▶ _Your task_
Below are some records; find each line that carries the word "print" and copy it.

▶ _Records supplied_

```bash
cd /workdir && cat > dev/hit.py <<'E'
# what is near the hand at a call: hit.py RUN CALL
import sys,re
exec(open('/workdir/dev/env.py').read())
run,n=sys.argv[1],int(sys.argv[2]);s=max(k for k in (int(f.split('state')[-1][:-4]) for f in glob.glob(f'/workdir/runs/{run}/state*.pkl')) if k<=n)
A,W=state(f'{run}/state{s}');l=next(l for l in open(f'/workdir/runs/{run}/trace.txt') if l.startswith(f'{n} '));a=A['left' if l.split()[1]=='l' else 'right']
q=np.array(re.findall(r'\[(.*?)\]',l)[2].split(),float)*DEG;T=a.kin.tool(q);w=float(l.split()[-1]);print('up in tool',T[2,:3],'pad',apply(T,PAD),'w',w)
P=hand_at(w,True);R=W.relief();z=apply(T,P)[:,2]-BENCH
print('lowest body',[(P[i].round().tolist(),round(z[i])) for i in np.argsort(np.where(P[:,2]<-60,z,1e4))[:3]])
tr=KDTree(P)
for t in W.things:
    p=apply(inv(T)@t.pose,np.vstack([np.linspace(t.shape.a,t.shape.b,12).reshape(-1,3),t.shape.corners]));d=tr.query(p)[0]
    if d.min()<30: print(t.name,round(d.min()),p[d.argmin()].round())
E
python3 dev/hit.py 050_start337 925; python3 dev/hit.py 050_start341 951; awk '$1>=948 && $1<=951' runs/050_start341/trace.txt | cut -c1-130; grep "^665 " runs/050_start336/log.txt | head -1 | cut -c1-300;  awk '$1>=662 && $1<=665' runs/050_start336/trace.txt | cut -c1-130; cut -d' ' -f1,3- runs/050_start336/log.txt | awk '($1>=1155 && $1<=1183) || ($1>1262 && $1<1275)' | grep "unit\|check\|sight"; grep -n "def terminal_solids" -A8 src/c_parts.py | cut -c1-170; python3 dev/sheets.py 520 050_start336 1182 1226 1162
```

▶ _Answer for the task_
q=np.array(re.findall(r'\[(.*?)\]',l)[2].split(),float)*DEG;T=a.kin.tool(q);w=float(l.split()[-1]);print('up in tool',T[2,:3],'pad',apply(T,PAD),'w',w)
print('lowest body',[(P[i].round().tolist(),round(z[i])) for i in np.argsort(np.where(P[:,2]<-60,z,1e4))[:3]])
    if d.min()<30: print(t.name,round(d.min()),p[d.argmin()].round())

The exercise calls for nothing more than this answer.